Two years after her experience, I walked into a clinic in San Francisco that looked pretty much like every other ob/gyn office I had ever been in, and had a completely legal, sanitary, safe, painless abortion. I paid in cash, don't remember how much it cost, but it could not have been prohibitive or even very expensive or I would have some memory of it. (A woman in Daniella's position could wind up paying two to four times her salary for an illegal abortion.) I remember being grateful for the Supreme Court decision that meant I would not have to face a back alley abortion on someone's dirty kitchen table like a friend of mind did back in Chicago prior to
Roe v Wade. She almost died from the infection, and the family moved out of state shortly after the hospital released her. She was 18.
Nicolae Ceausescu's experiment in forced motherhood resulted in at least 10,000 maternal deaths from illegal abortions, and the forced birth of two million unwanted children, many of whom resided in orphanages. The fate of the children who were born with birth defects, handicaps or mental disabilities was barbaric as they were warehoused and ignored at institutions like Cighid. The mortality rate there was over 50 percent.
Because the forced birthers do not yet control all branches of our government, they do not have the power to pass or enforce a Decree 770. However, they have already made inroads into the rights recognized in Roe v Wade. Unless you live in California, Connecticut, Hawaii, New Jersey, New Mexico, Oregon, Vermont, or Washington, your state has instituted some law or regulation restricting a woman's choices.
If you live in Maine, your governor responded to a question on abortion with: "We have more people in Maine dying than being born. If we’re going to sustain the Maine society, we need more people. We need younger people." Which sounds remarkably similar to the attitude of Nicolae Ceausescu. Granted, Le Page is currently an outlier in Republican politics, but how often have we seen the extreme outliers of the Republican Party become the mainstream of the party?
From Variety's review of the documentary, Children of the Decree:
Florin Iepan’s startling docu "Children of the Decree" explores the plight of women under Romanian strongman Nicolae Ceaucescu’s infamous Decree 770, which banned birth control and abortion. In his single-minded push to repopulate the nation with millions of little "new men" destined for greatness, Ceaucescu adopted ever more grotesque, Orwellian measures as a failing economy increased the Romanian women’s already rooted resistance to having children. This feminist rallying cry and zingy piece of filmmaking should be assured a small-screen niche.

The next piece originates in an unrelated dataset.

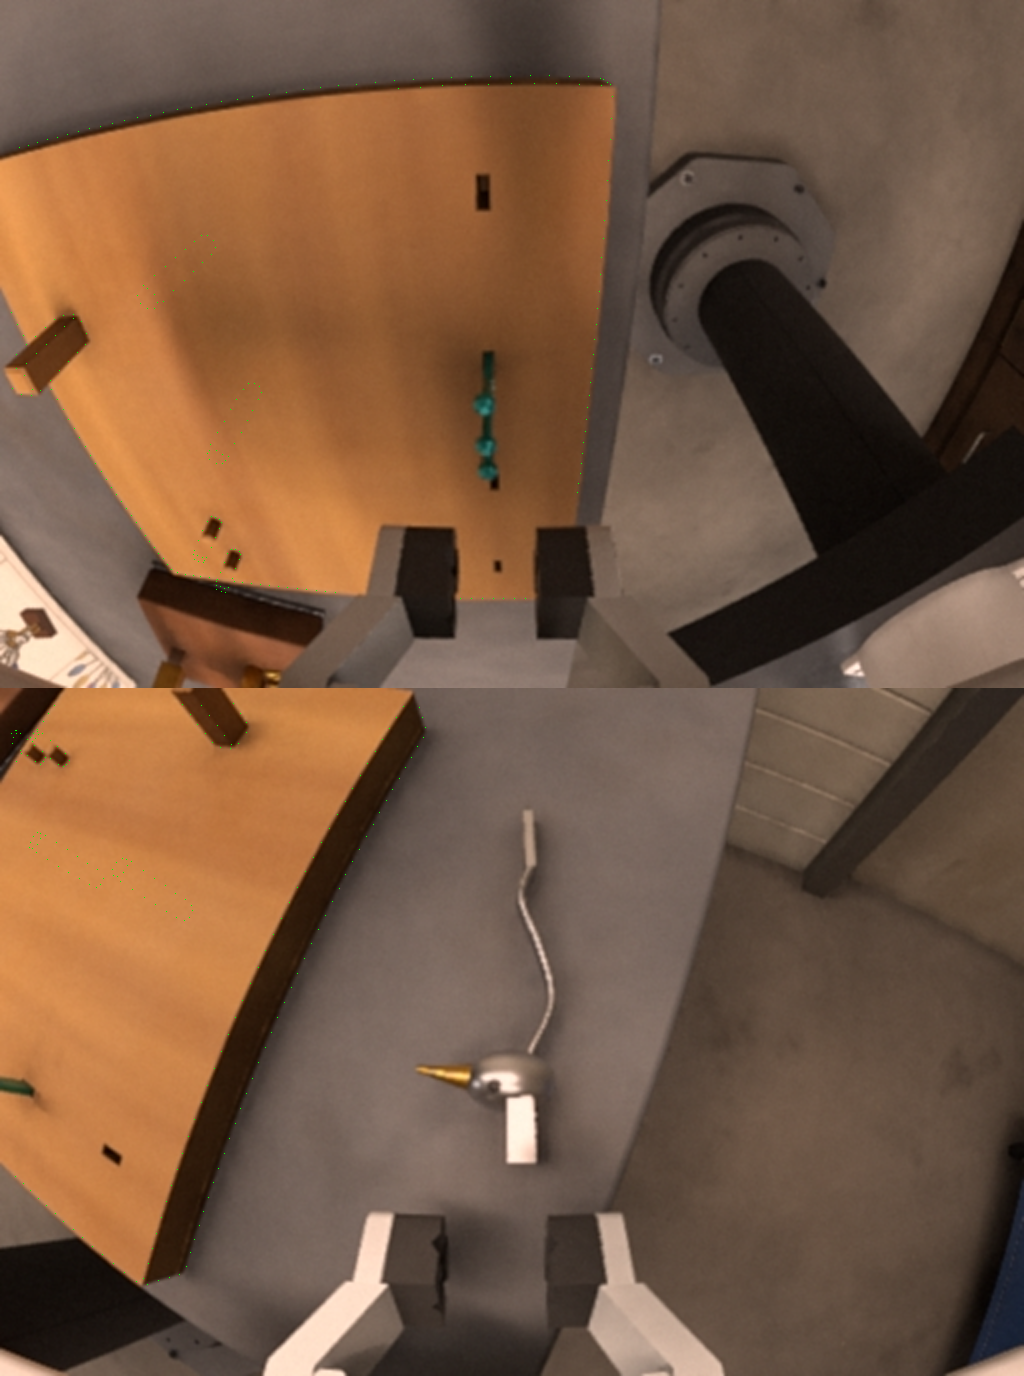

The hell they create for women of childbearing age is one we will all have to share, regardless of age or gender. The unwanted children will be our burden as a society. The deaths of women from illegal abortions will form our guilt. But even more, the very act of subordinating a woman's body and will to the demands of a religiously inspired state dictate will harm us all. And not just in the blurring of the line between church and state, but in the fact that a nation cannot remain viable if only half of its citizens are free.